To the blind children, this meant offering up his face to their touch so that they could compensate for their physical disability and thus “see” him and get to know him.

To America, this meant enacting legislation as president to reduce high individual income tax rates and rein in stifling business regulation in order to re-ignite the moribund U.S. economy. By any measure Reagan’s economic policies, all based on his desire to enhance basic individual economic freedoms, worked spectacularly well in growing the economy, bringing down inflation, and lowering unemployment, thus improving the economic well-being of a broad cross-section of the American populace.

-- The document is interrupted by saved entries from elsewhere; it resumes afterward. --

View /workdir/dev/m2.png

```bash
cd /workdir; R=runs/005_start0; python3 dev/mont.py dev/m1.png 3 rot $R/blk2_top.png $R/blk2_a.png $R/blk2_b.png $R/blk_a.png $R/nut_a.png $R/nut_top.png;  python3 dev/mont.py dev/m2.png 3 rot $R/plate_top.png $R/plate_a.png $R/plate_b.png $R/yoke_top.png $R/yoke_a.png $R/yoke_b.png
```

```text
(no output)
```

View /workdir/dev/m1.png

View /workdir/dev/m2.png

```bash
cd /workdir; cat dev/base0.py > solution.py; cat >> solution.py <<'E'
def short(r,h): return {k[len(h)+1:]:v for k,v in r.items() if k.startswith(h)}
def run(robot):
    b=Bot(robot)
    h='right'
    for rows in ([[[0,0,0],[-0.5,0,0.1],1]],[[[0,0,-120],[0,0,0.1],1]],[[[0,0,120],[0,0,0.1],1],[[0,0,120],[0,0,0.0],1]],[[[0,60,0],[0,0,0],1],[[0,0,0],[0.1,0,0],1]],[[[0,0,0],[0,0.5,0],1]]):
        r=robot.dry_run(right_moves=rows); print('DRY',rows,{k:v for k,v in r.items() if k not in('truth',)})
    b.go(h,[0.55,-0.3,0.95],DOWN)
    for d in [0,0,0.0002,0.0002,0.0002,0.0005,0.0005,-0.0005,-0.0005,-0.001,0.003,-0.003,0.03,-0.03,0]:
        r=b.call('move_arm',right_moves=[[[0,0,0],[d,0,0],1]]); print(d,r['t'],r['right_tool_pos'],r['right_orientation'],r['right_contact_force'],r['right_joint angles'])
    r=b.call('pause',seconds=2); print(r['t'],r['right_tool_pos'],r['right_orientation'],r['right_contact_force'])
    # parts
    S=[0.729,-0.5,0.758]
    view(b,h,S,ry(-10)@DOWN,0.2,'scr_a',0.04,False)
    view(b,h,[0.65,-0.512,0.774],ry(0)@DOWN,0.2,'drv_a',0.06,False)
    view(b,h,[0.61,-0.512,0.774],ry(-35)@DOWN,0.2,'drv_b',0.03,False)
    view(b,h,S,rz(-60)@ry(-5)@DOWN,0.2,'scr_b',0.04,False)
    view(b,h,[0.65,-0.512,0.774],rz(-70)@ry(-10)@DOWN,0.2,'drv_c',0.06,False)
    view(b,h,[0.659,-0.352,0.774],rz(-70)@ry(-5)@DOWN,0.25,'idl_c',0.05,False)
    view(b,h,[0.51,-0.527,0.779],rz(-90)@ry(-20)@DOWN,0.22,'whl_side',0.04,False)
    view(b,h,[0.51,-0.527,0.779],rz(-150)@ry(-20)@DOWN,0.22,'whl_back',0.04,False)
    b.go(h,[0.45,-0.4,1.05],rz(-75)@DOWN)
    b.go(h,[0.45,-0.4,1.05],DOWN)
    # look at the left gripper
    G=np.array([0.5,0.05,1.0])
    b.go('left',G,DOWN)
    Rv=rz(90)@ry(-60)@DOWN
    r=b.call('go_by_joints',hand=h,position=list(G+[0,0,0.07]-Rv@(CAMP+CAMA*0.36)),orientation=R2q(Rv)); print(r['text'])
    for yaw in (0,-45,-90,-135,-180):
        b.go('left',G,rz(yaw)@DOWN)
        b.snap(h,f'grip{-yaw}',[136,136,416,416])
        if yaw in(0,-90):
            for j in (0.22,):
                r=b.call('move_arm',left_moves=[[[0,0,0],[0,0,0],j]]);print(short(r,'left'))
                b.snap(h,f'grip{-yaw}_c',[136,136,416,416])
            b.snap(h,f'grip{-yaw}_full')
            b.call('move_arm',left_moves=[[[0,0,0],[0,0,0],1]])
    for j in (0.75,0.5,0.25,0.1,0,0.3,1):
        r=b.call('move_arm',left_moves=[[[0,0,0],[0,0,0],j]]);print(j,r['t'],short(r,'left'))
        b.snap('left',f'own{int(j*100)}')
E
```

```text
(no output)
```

To the rest of the world, this meant leading the fight against communism, an ideology that crushed the human spirit and laid waste to the individual freedoms, aspirations, and dreams of billions of people around the globe.

Unlike the circumstances of the blind children, the suffering and misery brought about by communism were entirely the result of human design and intention. This infuriated Ronald Reagan to his core. There was genuine, palpable anger in his voice when he famously beseeched Mikhail Gorbachev (in perhaps the greatest spoken words of the twentieth century) to “tear down this wall!” while standing in front of the Brandenburg Gate in Berlin on June 12, 1987.

In 1989 the Berlin Wall came down, followed in late 1991 by the dissolution of the Soviet Union and the collapse of communism in Eastern Europe. Burdened already by its stark incompatibility with human nature, Soviet communism’s ultimate demise was hastened by the courageous actions and principled leadership of Reagan, Margaret Thatcher, Lech Walesa, and Pope John Paul II. The free world rejoiced as a billion human beings were freed from the shackles of a morally repugnant and evil ideology.

In 2011, in honor of his 100th birthday, statues of Ronald Reagan were unveiled in Hungary, Poland, and Georgia, and a street was named after him in the Czech Republic. The people of these former Soviet-controlled nations fully recognize, understand, and appreciate the important and transformative nature of Reagan’s principled character, his love of freedom, and his steadfast opposition to communism.

On June 5, 2004, Ronald Wilson Reagan, 40th president of the United States, ended his long goodbye when he succumbed to the ravages of Alzheimer's disease. His inspiring, remarkable journey through life profoundly impacted millions of people throughout the second half of the 20th century, from seven blind children in a North Carolina parking lot in 1976 to millions of newly-freed Eastern Europeans in 1991.

Indeed, and beyond any doubt, Ronald Reagan proved that character and freedom are intractably intertwined.

Author’s Note: Peter Robinson (the Reagan speechwriter who wrote the famous “Tear down this wall!” speech) wrote about Reagan’s meeting with the blind children in his book How Ronald Reagan Changed My Life. The quotes above attributed to Dana Rohrabacher were taken from this book.